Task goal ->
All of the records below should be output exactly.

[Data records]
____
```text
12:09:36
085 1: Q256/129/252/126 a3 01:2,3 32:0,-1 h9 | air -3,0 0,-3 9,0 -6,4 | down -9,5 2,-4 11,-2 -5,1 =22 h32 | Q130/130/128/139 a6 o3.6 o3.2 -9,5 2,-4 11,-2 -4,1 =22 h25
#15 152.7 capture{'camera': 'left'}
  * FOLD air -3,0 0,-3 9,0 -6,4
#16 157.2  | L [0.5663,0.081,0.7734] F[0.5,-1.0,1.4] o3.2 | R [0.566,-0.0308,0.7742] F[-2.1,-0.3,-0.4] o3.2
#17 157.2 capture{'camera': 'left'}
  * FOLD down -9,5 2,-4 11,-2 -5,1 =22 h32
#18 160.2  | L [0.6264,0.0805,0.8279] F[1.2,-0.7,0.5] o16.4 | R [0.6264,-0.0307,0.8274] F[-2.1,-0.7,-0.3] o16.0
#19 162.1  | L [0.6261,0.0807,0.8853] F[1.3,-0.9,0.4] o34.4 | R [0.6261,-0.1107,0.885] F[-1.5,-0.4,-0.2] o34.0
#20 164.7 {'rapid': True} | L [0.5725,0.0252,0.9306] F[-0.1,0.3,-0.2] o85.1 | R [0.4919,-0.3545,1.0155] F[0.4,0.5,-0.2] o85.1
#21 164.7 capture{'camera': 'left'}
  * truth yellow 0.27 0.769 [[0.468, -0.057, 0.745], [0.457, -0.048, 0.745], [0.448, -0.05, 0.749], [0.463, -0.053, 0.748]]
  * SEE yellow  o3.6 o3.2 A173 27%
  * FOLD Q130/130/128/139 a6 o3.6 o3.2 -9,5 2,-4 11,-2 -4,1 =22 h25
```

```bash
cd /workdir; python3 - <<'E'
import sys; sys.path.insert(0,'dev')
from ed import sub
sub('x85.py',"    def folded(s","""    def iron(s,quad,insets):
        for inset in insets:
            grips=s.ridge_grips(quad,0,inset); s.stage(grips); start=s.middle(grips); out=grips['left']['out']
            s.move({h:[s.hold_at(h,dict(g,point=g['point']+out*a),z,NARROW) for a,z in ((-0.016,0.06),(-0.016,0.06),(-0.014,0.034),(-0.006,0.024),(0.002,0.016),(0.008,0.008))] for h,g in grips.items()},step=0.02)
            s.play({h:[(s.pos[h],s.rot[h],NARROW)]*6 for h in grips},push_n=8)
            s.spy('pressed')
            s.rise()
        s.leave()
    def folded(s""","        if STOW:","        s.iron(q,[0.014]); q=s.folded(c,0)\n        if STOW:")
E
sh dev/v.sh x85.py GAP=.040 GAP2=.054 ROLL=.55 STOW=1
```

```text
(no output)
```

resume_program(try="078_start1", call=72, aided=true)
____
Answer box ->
```text
12:09:36
085 1: Q256/129/252/126 a3 01:2,3 32:0,-1 h9 | air -3,0 0,-3 9,0 -6,4 | down -9,5 2,-4 11,-2 -5,1 =22 h32 | Q130/130/128/139 a6 o3.6 o3.2 -9,5 2,-4 11,-2 -4,1 =22 h25
#15 152.7 capture{'camera': 'left'}
  * FOLD air -3,0 0,-3 9,0 -6,4
#16 157.2  | L [0.5663,0.081,0.7734] F[0.5,-1.0,1.4] o3.2 | R [0.566,-0.0308,0.7742] F[-2.1,-0.3,-0.4] o3.2
#17 157.2 capture{'camera': 'left'}
  * FOLD down -9,5 2,-4 11,-2 -5,1 =22 h32
#18 160.2  | L [0.6264,0.0805,0.8279] F[1.2,-0.7,0.5] o16.4 | R [0.6264,-0.0307,0.8274] F[-2.1,-0.7,-0.3] o16.0
#19 162.1  | L [0.6261,0.0807,0.8853] F[1.3,-0.9,0.4] o34.4 | R [0.6261,-0.1107,0.885] F[-1.5,-0.4,-0.2] o34.0
#20 164.7 {'rapid': True} | L [0.5725,0.0252,0.9306] F[-0.1,0.3,-0.2] o85.1 | R [0.4919,-0.3545,1.0155] F[0.4,0.5,-0.2] o85.1
#21 164.7 capture{'camera': 'left'}
  * truth yellow 0.27 0.769 [[0.468, -0.057, 0.745], [0.457, -0.048, 0.745], [0.448, -0.05, 0.749], [0.463, -0.053, 0.748]]
  * SEE yellow  o3.6 o3.2 A173 27%
  * FOLD Q130/130/128/139 a6 o3.6 o3.2 -9,5 2,-4 11,-2 -4,1 =22 h25
```

```bash
cd /workdir; python3 - <<'E'
import sys; sys.path.insert(0,'dev')
from ed import sub
sub('x85.py',"    def folded(s","""    def iron(s,quad,insets):
        for inset in insets:
            grips=s.ridge_grips(quad,0,inset); s.stage(grips); start=s.middle(grips); out=grips['left']['out']
            s.move({h:[s.hold_at(h,dict(g,point=g['point']+out*a),z,NARROW) for a,z in ((-0.016,0.06),(-0.016,0.06),(-0.014,0.034),(-0.006,0.024),(0.002,0.016),(0.008,0.008))] for h,g in grips.items()},step=0.02)
            s.play({h:[(s.pos[h],s.rot[h],NARROW)]*6 for h in grips},push_n=8)
            s.spy('pressed')
            s.rise()
        s.leave()
    def folded(s""","        if STOW:","        s.iron(q,[0.014]); q=s.folded(c,0)\n        if STOW:")
E
sh dev/v.sh x85.py GAP=.040 GAP2=.054 ROLL=.55 STOW=1
```

```text
(no output)
```

resume_program(try="078_start1", call=72, aided=true)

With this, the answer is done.